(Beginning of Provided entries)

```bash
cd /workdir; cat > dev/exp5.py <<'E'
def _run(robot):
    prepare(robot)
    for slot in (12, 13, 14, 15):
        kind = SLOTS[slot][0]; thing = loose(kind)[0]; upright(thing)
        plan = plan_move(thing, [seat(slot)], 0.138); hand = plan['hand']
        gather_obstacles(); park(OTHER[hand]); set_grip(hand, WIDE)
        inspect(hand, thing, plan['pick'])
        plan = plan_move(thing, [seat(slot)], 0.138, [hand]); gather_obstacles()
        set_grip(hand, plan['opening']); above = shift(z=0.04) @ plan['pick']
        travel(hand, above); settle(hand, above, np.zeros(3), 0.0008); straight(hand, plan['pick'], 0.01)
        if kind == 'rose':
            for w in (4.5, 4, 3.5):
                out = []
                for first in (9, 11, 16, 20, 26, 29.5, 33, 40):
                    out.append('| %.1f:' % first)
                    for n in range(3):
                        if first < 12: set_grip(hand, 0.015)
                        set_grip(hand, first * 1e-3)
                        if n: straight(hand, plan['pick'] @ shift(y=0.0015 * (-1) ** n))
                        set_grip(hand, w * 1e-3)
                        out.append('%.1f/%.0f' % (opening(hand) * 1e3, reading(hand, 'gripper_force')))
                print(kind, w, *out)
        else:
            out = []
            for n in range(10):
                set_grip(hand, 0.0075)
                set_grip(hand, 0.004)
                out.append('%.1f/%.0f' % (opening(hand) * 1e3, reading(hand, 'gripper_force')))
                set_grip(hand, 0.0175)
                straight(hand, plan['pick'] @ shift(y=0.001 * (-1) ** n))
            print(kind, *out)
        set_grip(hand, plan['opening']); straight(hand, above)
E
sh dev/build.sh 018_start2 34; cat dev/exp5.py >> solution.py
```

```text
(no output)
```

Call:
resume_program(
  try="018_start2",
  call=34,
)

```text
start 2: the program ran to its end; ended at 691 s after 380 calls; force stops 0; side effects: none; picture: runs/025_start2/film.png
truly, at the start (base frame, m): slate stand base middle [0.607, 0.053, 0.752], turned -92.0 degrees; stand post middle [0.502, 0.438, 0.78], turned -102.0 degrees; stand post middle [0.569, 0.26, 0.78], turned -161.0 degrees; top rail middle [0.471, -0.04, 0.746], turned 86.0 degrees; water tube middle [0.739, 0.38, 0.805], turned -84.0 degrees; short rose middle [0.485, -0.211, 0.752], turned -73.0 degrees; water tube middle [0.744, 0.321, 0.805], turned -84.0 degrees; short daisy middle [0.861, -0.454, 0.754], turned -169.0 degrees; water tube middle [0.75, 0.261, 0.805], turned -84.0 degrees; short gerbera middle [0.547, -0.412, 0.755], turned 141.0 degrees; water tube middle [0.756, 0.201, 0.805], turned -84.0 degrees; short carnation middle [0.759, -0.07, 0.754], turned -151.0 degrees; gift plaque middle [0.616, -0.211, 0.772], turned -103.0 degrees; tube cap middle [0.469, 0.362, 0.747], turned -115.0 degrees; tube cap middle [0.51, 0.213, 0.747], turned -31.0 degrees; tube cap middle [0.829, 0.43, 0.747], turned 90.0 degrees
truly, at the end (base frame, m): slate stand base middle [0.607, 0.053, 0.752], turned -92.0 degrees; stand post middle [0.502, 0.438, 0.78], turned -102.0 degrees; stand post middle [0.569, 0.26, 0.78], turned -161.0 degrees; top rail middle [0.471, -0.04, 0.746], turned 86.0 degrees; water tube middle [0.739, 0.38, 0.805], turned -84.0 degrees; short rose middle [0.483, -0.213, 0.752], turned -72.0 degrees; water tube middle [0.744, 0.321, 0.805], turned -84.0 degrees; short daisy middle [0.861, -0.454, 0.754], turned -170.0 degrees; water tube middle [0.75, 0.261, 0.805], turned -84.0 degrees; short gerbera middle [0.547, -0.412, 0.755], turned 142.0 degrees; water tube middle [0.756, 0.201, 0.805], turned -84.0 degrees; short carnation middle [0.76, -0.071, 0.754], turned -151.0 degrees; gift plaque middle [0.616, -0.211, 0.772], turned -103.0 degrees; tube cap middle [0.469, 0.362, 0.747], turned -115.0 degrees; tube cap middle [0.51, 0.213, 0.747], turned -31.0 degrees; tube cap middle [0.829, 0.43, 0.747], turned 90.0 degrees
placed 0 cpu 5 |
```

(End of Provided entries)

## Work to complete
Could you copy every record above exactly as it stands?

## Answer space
```bash
cd /workdir; cat > dev/exp5.py <<'E'
def _run(robot):
    prepare(robot)
    for slot in (12, 13, 14, 15):
        kind = SLOTS[slot][0]; thing = loose(kind)[0]; upright(thing)
        plan = plan_move(thing, [seat(slot)], 0.138); hand = plan['hand']
        gather_obstacles(); park(OTHER[hand]); set_grip(hand, WIDE)
        inspect(hand, thing, plan['pick'])
        plan = plan_move(thing, [seat(slot)], 0.138, [hand]); gather_obstacles()
        set_grip(hand, plan['opening']); above = shift(z=0.04) @ plan['pick']
        travel(hand, above); settle(hand, above, np.zeros(3), 0.0008); straight(hand, plan['pick'], 0.01)
        if kind == 'rose':
            for w in (4.5, 4, 3.5):
                out = []
                for first in (9, 11, 16, 20, 26, 29.5, 33, 40):
                    out.append('| %.1f:' % first)
                    for n in range(3):
                        if first < 12: set_grip(hand, 0.015)
                        set_grip(hand, first * 1e-3)
                        if n: straight(hand, plan['pick'] @ shift(y=0.0015 * (-1) ** n))
                        set_grip(hand, w * 1e-3)
                        out.append('%.1f/%.0f' % (opening(hand) * 1e3, reading(hand, 'gripper_force')))
                print(kind, w, *out)
        else:
            out = []
            for n in range(10):
                set_grip(hand, 0.0075)
                set_grip(hand, 0.004)
                out.append('%.1f/%.0f' % (opening(hand) * 1e3, reading(hand, 'gripper_force')))
                set_grip(hand, 0.0175)
                straight(hand, plan['pick'] @ shift(y=0.001 * (-1) ** n))
            print(kind, *out)
        set_grip(hand, plan['opening']); straight(hand, above)
E
sh dev/build.sh 018_start2 34; cat dev/exp5.py >> solution.py
```

```text
(no output)
```

Call:
resume_program(
  try="018_start2",
  call=34,
)

```text
start 2: the program ran to its end; ended at 691 s after 380 calls; force stops 0; side effects: none; picture: runs/025_start2/film.png
truly, at the start (base frame, m): slate stand base middle [0.607, 0.053, 0.752], turned -92.0 degrees; stand post middle [0.502, 0.438, 0.78], turned -102.0 degrees; stand post middle [0.569, 0.26, 0.78], turned -161.0 degrees; top rail middle [0.471, -0.04, 0.746], turned 86.0 degrees; water tube middle [0.739, 0.38, 0.805], turned -84.0 degrees; short rose middle [0.485, -0.211, 0.752], turned -73.0 degrees; water tube middle [0.744, 0.321, 0.805], turned -84.0 degrees; short daisy middle [0.861, -0.454, 0.754], turned -169.0 degrees; water tube middle [0.75, 0.261, 0.805], turned -84.0 degrees; short gerbera middle [0.547, -0.412, 0.755], turned 141.0 degrees; water tube middle [0.756, 0.201, 0.805], turned -84.0 degrees; short carnation middle [0.759, -0.07, 0.754], turned -151.0 degrees; gift plaque middle [0.616, -0.211, 0.772], turned -103.0 degrees; tube cap middle [0.469, 0.362, 0.747], turned -115.0 degrees; tube cap middle [0.51, 0.213, 0.747], turned -31.0 degrees; tube cap middle [0.829, 0.43, 0.747], turned 90.0 degrees
truly, at the end (base frame, m): slate stand base middle [0.607, 0.053, 0.752], turned -92.0 degrees; stand post middle [0.502, 0.438, 0.78], turned -102.0 degrees; stand post middle [0.569, 0.26, 0.78], turned -161.0 degrees; top rail middle [0.471, -0.04, 0.746], turned 86.0 degrees; water tube middle [0.739, 0.38, 0.805], turned -84.0 degrees; short rose middle [0.483, -0.213, 0.752], turned -72.0 degrees; water tube middle [0.744, 0.321, 0.805], turned -84.0 degrees; short daisy middle [0.861, -0.454, 0.754], turned -170.0 degrees; water tube middle [0.75, 0.261, 0.805], turned -84.0 degrees; short gerbera middle [0.547, -0.412, 0.755], turned 142.0 degrees; water tube middle [0.756, 0.201, 0.805], turned -84.0 degrees; short carnation middle [0.76, -0.071, 0.754], turned -151.0 degrees; gift plaque middle [0.616, -0.211, 0.772], turned -103.0 degrees; tube cap middle [0.469, 0.362, 0.747], turned -115.0 degrees; tube cap middle [0.51, 0.213, 0.747], turned -31.0 degrees; tube cap middle [0.829, 0.43, 0.747], turned 90.0 degrees
placed 0 cpu 5 |
```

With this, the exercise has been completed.